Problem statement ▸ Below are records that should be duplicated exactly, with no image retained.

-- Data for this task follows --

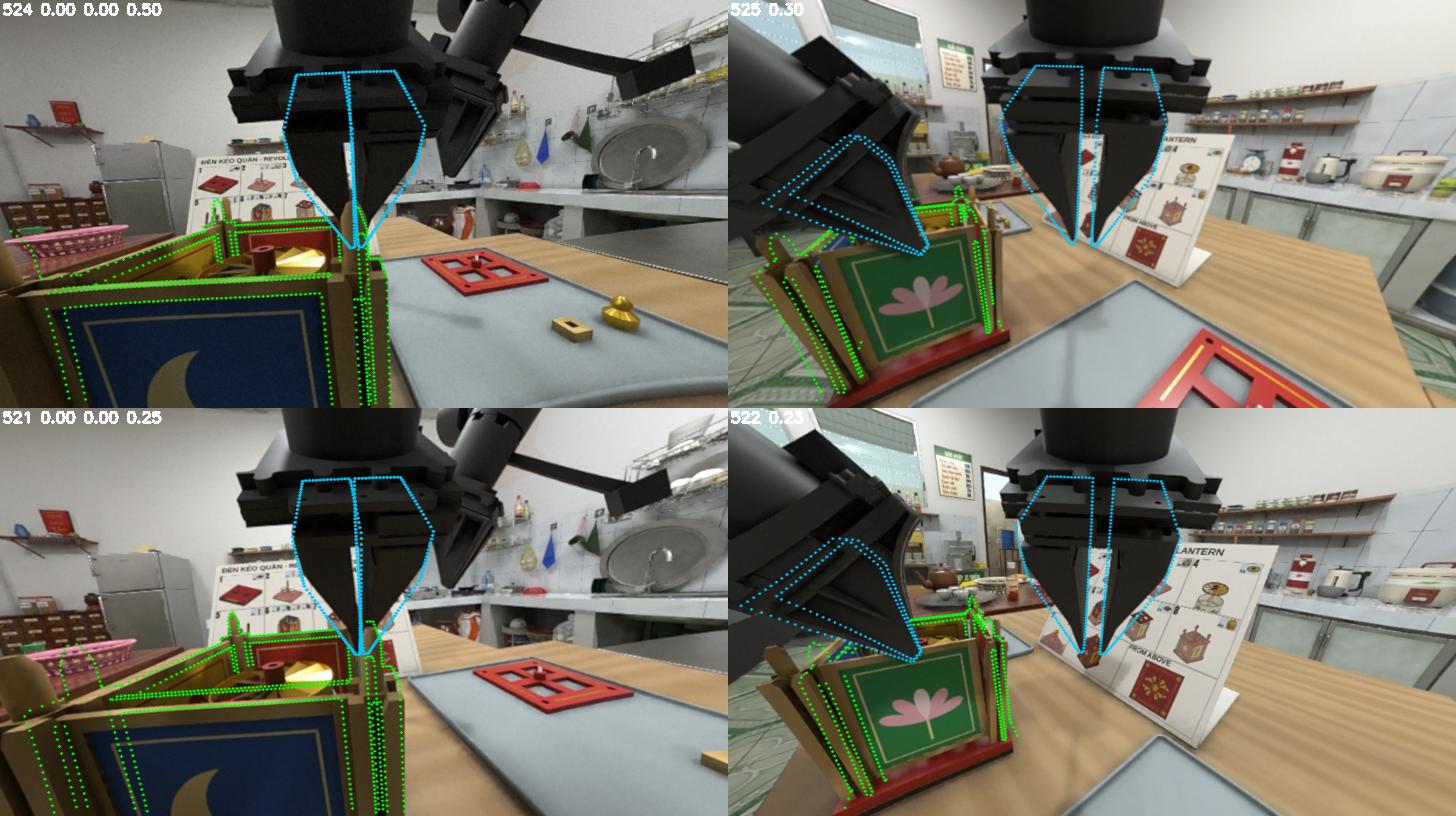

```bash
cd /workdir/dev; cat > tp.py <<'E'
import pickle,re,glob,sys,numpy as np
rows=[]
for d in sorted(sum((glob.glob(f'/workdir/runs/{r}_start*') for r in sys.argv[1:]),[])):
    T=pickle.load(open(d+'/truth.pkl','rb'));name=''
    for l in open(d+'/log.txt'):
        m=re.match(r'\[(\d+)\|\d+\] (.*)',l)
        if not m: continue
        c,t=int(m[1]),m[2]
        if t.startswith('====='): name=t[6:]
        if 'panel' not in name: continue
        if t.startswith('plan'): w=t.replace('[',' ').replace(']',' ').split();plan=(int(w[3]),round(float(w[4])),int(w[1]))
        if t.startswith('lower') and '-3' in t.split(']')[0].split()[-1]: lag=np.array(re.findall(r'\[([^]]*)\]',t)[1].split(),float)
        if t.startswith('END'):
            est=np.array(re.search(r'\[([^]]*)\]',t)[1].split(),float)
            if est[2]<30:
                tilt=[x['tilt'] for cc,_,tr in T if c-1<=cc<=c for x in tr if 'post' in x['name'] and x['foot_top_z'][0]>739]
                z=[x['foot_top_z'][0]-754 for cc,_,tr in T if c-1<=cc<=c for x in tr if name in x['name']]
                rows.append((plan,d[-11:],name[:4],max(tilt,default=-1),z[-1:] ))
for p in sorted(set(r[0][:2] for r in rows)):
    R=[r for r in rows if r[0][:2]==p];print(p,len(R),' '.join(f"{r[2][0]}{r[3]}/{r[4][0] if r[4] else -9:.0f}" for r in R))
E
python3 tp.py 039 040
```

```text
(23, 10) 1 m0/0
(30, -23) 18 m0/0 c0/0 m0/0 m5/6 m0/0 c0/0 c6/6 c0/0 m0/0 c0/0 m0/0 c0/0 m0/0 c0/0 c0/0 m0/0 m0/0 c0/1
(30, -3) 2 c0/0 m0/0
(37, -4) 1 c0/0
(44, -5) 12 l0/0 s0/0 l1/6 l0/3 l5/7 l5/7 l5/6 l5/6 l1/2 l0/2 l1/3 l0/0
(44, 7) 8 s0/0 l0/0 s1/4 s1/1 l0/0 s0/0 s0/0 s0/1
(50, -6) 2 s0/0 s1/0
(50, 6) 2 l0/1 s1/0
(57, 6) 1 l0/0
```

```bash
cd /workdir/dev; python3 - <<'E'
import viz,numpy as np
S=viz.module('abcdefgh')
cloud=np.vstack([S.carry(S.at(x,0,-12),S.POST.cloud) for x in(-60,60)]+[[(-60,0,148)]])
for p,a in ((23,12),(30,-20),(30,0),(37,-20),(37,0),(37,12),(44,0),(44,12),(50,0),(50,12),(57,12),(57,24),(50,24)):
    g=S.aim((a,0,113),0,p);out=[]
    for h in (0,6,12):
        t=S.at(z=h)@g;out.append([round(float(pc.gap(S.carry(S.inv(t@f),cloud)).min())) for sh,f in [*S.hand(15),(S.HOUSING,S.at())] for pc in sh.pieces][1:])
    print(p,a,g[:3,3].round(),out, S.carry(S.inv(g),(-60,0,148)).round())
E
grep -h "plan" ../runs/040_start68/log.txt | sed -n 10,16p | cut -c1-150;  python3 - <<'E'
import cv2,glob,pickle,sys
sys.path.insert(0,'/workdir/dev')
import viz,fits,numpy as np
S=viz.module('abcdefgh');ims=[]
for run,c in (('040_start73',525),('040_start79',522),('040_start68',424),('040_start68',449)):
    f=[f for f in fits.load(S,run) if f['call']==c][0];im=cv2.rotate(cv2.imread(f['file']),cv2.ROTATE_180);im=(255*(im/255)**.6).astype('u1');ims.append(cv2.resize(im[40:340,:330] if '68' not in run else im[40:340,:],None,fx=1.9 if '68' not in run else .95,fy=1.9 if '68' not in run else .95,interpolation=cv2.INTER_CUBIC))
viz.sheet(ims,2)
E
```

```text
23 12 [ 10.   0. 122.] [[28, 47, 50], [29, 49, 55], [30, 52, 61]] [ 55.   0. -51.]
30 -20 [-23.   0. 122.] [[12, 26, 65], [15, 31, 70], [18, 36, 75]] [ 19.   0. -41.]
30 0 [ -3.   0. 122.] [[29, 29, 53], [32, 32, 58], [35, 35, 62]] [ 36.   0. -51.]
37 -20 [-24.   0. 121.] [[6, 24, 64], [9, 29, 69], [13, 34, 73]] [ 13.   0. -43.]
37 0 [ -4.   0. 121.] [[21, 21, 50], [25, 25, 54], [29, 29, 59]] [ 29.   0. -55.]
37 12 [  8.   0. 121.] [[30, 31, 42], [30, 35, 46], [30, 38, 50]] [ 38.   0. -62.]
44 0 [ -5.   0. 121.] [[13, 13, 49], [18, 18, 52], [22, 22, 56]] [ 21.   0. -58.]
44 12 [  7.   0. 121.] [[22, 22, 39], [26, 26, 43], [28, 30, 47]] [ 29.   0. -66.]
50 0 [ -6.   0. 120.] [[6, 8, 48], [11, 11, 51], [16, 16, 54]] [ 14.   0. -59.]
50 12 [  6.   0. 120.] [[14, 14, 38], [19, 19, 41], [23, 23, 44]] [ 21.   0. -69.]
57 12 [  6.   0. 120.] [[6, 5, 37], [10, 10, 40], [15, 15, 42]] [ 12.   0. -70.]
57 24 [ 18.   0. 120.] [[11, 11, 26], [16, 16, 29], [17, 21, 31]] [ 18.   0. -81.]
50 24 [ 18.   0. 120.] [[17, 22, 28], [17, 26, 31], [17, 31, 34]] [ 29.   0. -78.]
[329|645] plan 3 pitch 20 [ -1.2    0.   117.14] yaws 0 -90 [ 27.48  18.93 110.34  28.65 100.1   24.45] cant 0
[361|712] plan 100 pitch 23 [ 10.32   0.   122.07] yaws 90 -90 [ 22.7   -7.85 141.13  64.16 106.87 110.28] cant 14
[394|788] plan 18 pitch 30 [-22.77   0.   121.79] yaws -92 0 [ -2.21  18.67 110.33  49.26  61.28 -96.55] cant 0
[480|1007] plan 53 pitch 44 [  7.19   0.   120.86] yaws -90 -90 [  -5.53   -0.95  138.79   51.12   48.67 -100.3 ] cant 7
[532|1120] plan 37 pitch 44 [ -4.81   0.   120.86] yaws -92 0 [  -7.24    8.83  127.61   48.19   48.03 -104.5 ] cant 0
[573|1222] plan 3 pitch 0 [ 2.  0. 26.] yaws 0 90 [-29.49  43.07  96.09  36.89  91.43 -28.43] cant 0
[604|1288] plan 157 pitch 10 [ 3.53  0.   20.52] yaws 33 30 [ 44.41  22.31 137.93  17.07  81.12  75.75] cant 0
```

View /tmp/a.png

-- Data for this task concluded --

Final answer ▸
```bash
cd /workdir/dev; cat > tp.py <<'E'
import pickle,re,glob,sys,numpy as np
rows=[]
for d in sorted(sum((glob.glob(f'/workdir/runs/{r}_start*') for r in sys.argv[1:]),[])):
    T=pickle.load(open(d+'/truth.pkl','rb'));name=''
    for l in open(d+'/log.txt'):
        m=re.match(r'\[(\d+)\|\d+\] (.*)',l)
        if not m: continue
        c,t=int(m[1]),m[2]
        if t.startswith('====='): name=t[6:]
        if 'panel' not in name: continue
        if t.startswith('plan'): w=t.replace('[',' ').replace(']',' ').split();plan=(int(w[3]),round(float(w[4])),int(w[1]))
        if t.startswith('lower') and '-3' in t.split(']')[0].split()[-1]: lag=np.array(re.findall(r'\[([^]]*)\]',t)[1].split(),float)
        if t.startswith('END'):
            est=np.array(re.search(r'\[([^]]*)\]',t)[1].split(),float)
            if est[2]<30:
                tilt=[x['tilt'] for cc,_,tr in T if c-1<=cc<=c for x in tr if 'post' in x['name'] and x['foot_top_z'][0]>739]
                z=[x['foot_top_z'][0]-754 for cc,_,tr in T if c-1<=cc<=c for x in tr if name in x['name']]
                rows.append((plan,d[-11:],name[:4],max(tilt,default=-1),z[-1:] ))
for p in sorted(set(r[0][:2] for r in rows)):
    R=[r for r in rows if r[0][:2]==p];print(p,len(R),' '.join(f"{r[2][0]}{r[3]}/{r[4][0] if r[4] else -9:.0f}" for r in R))
E
python3 tp.py 039 040
```

```text
(23, 10) 1 m0/0
(30, -23) 18 m0/0 c0/0 m0/0 m5/6 m0/0 c0/0 c6/6 c0/0 m0/0 c0/0 m0/0 c0/0 m0/0 c0/0 c0/0 m0/0 m0/0 c0/1
(30, -3) 2 c0/0 m0/0
(37, -4) 1 c0/0
(44, -5) 12 l0/0 s0/0 l1/6 l0/3 l5/7 l5/7 l5/6 l5/6 l1/2 l0/2 l1/3 l0/0
(44, 7) 8 s0/0 l0/0 s1/4 s1/1 l0/0 s0/0 s0/0 s0/1
(50, -6) 2 s0/0 s1/0
(50, 6) 2 l0/1 s1/0
(57, 6) 1 l0/0
```

```bash
cd /workdir/dev; python3 - <<'E'
import viz,numpy as np
S=viz.module('abcdefgh')
cloud=np.vstack([S.carry(S.at(x,0,-12),S.POST.cloud) for x in(-60,60)]+[[(-60,0,148)]])
for p,a in ((23,12),(30,-20),(30,0),(37,-20),(37,0),(37,12),(44,0),(44,12),(50,0),(50,12),(57,12),(57,24),(50,24)):
    g=S.aim((a,0,113),0,p);out=[]
    for h in (0,6,12):
        t=S.at(z=h)@g;out.append([round(float(pc.gap(S.carry(S.inv(t@f),cloud)).min())) for sh,f in [*S.hand(15),(S.HOUSING,S.at())] for pc in sh.pieces][1:])
    print(p,a,g[:3,3].round(),out, S.carry(S.inv(g),(-60,0,148)).round())
E
grep -h "plan" ../runs/040_start68/log.txt | sed -n 10,16p | cut -c1-150;  python3 - <<'E'
import cv2,glob,pickle,sys
sys.path.insert(0,'/workdir/dev')
import viz,fits,numpy as np
S=viz.module('abcdefgh');ims=[]
for run,c in (('040_start73',525),('040_start79',522),('040_start68',424),('040_start68',449)):
    f=[f for f in fits.load(S,run) if f['call']==c][0];im=cv2.rotate(cv2.imread(f['file']),cv2.ROTATE_180);im=(255*(im/255)**.6).astype('u1');ims.append(cv2.resize(im[40:340,:330] if '68' not in run else im[40:340,:],None,fx=1.9 if '68' not in run else .95,fy=1.9 if '68' not in run else .95,interpolation=cv2.INTER_CUBIC))
viz.sheet(ims,2)
E
```

```text
23 12 [ 10.   0. 122.] [[28, 47, 50], [29, 49, 55], [30, 52, 61]] [ 55.   0. -51.]
30 -20 [-23.   0. 122.] [[12, 26, 65], [15, 31, 70], [18, 36, 75]] [ 19.   0. -41.]
30 0 [ -3.   0. 122.] [[29, 29, 53], [32, 32, 58], [35, 35, 62]] [ 36.   0. -51.]
37 -20 [-24.   0. 121.] [[6, 24, 64], [9, 29, 69], [13, 34, 73]] [ 13.   0. -43.]
37 0 [ -4.   0. 121.] [[21, 21, 50], [25, 25, 54], [29, 29, 59]] [ 29.   0. -55.]
37 12 [  8.   0. 121.] [[30, 31, 42], [30, 35, 46], [30, 38, 50]] [ 38.   0. -62.]
44 0 [ -5.   0. 121.] [[13, 13, 49], [18, 18, 52], [22, 22, 56]] [ 21.   0. -58.]
44 12 [  7.   0. 121.] [[22, 22, 39], [26, 26, 43], [28, 30, 47]] [ 29.   0. -66.]
50 0 [ -6.   0. 120.] [[6, 8, 48], [11, 11, 51], [16, 16, 54]] [ 14.   0. -59.]
50 12 [  6.   0. 120.] [[14, 14, 38], [19, 19, 41], [23, 23, 44]] [ 21.   0. -69.]
57 12 [  6.   0. 120.] [[6, 5, 37], [10, 10, 40], [15, 15, 42]] [ 12.   0. -70.]
57 24 [ 18.   0. 120.] [[11, 11, 26], [16, 16, 29], [17, 21, 31]] [ 18.   0. -81.]
50 24 [ 18.   0. 120.] [[17, 22, 28], [17, 26, 31], [17, 31, 34]] [ 29.   0. -78.]
[329|645] plan 3 pitch 20 [ -1.2    0.   117.14] yaws 0 -90 [ 27.48  18.93 110.34  28.65 100.1   24.45] cant 0
[361|712] plan 100 pitch 23 [ 10.32   0.   122.07] yaws 90 -90 [ 22.7   -7.85 141.13  64.16 106.87 110.28] cant 14
[394|788] plan 18 pitch 30 [-22.77   0.   121.79] yaws -92 0 [ -2.21  18.67 110.33  49.26  61.28 -96.55] cant 0
[480|1007] plan 53 pitch 44 [  7.19   0.   120.86] yaws -90 -90 [  -5.53   -0.95  138.79   51.12   48.67 -100.3 ] cant 7
[532|1120] plan 37 pitch 44 [ -4.81   0.   120.86] yaws -92 0 [  -7.24    8.83  127.61   48.19   48.03 -104.5 ] cant 0
[573|1222] plan 3 pitch 0 [ 2.  0. 26.] yaws 0 90 [-29.49  43.07  96.09  36.89  91.43 -28.43] cant 0
[604|1288] plan 157 pitch 10 [ 3.53  0.   20.52] yaws 33 30 [ 44.41  22.31 137.93  17.07  81.12  75.75] cant 0
```

View /tmp/a.png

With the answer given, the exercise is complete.